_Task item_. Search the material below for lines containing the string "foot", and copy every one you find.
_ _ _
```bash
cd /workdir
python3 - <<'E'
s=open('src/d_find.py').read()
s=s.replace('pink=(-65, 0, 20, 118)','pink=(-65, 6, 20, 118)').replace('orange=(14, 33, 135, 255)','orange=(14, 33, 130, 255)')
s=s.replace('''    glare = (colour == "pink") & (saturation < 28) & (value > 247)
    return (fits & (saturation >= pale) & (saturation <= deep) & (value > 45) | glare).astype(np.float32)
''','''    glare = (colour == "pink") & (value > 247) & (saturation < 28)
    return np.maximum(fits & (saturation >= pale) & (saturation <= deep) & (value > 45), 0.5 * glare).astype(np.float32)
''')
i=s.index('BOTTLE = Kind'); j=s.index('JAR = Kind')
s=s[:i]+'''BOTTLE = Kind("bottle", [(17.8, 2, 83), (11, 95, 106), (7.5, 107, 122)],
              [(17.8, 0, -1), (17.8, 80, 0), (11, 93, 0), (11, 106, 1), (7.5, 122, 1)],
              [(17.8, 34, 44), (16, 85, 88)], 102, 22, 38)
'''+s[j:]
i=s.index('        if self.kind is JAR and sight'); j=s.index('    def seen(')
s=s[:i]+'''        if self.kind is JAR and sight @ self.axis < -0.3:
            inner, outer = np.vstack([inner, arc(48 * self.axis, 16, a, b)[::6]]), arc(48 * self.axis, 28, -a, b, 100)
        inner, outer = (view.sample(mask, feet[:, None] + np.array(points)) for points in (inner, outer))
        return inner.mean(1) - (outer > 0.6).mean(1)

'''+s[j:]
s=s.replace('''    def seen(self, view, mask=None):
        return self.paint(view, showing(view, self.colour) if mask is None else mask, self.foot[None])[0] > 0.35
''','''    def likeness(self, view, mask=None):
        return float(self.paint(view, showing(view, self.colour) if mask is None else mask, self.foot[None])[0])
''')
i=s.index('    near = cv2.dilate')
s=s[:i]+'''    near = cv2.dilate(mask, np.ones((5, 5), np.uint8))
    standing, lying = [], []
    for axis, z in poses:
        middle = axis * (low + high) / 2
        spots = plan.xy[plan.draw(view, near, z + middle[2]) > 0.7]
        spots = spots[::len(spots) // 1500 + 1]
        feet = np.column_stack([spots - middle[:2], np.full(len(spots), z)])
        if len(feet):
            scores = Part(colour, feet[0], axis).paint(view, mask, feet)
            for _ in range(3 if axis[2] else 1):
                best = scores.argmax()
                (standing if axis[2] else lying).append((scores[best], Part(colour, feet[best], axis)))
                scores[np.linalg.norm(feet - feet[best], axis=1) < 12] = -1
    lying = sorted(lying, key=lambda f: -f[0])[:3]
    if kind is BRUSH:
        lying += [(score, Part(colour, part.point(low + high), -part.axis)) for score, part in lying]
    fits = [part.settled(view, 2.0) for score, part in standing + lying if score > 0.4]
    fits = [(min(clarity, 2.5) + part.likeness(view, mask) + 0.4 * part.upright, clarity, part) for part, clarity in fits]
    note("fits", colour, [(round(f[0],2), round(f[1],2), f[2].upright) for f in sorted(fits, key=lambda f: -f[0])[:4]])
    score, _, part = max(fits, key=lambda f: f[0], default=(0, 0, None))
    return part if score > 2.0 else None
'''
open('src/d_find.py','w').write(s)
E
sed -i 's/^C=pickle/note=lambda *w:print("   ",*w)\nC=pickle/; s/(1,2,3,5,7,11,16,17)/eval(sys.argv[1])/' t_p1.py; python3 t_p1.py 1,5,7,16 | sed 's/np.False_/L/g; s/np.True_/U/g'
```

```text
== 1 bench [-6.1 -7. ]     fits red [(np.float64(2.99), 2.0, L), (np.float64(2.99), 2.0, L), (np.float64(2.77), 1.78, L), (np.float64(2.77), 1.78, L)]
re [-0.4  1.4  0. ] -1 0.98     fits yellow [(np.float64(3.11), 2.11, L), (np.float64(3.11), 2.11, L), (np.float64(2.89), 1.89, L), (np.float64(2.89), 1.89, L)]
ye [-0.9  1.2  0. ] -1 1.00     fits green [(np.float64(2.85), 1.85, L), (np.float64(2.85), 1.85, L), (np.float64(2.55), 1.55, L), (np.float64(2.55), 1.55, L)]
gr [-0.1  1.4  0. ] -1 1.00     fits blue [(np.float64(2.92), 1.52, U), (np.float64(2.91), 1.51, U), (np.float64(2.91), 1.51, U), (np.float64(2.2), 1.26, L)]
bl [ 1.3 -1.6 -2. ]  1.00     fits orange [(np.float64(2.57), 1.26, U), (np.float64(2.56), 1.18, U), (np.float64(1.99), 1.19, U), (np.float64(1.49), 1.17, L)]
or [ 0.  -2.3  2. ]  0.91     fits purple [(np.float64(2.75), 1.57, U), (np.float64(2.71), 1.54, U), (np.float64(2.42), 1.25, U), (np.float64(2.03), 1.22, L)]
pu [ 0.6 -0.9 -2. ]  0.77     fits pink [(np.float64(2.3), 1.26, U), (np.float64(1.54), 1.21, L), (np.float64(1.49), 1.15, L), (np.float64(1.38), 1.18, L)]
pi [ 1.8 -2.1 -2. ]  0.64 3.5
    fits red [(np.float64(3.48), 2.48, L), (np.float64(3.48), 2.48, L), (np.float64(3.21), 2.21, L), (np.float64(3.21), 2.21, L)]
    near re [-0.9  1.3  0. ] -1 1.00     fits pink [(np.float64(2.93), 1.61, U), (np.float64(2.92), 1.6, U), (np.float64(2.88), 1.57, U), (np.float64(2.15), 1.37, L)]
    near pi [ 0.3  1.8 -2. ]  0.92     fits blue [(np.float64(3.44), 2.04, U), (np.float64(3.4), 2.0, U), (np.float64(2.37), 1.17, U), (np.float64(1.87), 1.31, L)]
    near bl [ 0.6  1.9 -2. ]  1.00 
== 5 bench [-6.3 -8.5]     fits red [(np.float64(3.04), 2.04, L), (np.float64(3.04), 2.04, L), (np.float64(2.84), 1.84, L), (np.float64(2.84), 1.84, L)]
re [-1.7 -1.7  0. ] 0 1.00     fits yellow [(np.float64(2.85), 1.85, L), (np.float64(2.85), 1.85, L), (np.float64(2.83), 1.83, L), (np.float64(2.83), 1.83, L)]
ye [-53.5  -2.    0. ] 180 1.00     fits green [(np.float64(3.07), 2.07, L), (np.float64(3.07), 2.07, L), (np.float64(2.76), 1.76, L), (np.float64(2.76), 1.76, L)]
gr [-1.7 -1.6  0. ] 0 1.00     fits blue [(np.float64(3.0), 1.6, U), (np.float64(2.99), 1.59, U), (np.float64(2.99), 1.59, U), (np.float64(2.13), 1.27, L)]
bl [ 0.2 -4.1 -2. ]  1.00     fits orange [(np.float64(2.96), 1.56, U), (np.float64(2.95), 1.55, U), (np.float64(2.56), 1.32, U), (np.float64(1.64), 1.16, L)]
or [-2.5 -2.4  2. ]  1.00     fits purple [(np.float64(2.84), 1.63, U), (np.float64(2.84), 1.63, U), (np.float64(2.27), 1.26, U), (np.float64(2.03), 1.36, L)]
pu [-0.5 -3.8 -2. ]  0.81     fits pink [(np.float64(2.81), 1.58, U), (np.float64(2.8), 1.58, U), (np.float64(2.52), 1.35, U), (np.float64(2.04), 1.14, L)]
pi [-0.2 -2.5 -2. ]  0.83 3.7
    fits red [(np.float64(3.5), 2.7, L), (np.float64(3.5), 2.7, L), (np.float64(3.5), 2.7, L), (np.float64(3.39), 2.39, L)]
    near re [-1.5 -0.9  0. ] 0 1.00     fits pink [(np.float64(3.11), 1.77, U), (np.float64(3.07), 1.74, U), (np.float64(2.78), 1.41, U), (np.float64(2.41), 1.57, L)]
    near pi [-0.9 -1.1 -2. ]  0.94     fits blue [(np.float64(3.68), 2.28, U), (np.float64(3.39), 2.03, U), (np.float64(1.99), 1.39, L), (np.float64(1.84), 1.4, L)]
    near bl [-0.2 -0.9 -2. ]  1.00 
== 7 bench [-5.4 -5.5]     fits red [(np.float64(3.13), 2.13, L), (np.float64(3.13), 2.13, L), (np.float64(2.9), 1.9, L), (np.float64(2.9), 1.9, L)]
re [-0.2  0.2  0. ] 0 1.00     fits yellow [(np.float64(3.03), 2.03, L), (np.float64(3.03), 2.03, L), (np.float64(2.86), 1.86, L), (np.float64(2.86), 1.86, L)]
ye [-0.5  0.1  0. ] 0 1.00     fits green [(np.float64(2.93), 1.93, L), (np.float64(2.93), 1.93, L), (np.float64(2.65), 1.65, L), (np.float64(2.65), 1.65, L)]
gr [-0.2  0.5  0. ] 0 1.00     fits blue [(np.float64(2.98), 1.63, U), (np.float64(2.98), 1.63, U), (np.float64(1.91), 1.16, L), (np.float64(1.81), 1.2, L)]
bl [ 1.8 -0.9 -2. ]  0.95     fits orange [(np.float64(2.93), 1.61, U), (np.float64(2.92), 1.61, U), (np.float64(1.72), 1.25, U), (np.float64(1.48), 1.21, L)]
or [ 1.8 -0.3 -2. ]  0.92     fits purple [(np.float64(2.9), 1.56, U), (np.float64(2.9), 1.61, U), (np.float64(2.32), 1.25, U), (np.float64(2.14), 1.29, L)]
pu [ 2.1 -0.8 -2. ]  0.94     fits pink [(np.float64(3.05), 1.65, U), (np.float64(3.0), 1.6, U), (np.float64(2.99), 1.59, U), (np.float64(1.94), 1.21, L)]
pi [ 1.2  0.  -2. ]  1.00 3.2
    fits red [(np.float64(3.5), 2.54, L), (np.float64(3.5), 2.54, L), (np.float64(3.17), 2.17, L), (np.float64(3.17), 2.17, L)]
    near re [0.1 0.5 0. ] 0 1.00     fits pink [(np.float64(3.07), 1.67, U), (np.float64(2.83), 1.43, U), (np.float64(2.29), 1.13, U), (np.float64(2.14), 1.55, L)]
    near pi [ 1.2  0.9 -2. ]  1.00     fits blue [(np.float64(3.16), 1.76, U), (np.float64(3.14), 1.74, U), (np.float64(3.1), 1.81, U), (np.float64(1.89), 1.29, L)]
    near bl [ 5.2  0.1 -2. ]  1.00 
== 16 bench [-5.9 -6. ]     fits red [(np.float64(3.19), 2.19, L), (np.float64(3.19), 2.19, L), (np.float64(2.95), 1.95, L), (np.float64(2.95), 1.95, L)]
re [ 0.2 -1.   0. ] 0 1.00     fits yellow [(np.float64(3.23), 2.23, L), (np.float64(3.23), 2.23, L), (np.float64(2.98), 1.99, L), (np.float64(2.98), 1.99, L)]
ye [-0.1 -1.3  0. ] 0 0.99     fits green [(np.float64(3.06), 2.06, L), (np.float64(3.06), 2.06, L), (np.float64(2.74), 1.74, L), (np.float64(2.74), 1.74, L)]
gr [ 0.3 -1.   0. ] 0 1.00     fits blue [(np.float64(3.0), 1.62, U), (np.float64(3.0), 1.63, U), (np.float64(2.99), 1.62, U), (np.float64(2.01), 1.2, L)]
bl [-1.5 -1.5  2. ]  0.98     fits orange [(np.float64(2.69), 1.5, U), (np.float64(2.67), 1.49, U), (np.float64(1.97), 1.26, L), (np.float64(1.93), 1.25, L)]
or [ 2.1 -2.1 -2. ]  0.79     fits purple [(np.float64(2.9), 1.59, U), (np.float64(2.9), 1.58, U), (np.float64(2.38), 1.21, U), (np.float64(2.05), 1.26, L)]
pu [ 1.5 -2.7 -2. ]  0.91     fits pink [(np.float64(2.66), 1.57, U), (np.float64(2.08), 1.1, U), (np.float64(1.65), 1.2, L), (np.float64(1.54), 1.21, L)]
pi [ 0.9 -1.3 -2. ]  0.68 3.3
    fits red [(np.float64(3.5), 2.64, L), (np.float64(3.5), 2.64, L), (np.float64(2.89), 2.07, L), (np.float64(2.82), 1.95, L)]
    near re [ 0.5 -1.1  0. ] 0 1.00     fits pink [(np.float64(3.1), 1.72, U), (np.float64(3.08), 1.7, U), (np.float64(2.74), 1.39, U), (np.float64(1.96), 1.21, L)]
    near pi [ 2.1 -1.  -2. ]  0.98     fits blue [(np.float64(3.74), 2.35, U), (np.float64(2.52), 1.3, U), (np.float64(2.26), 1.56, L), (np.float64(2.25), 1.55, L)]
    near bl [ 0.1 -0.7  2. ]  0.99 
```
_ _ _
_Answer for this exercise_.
        return self.paint(view, showing(view, self.colour) if mask is None else mask, self.foot[None])[0] > 0.35
        return float(self.paint(view, showing(view, self.colour) if mask is None else mask, self.foot[None])[0])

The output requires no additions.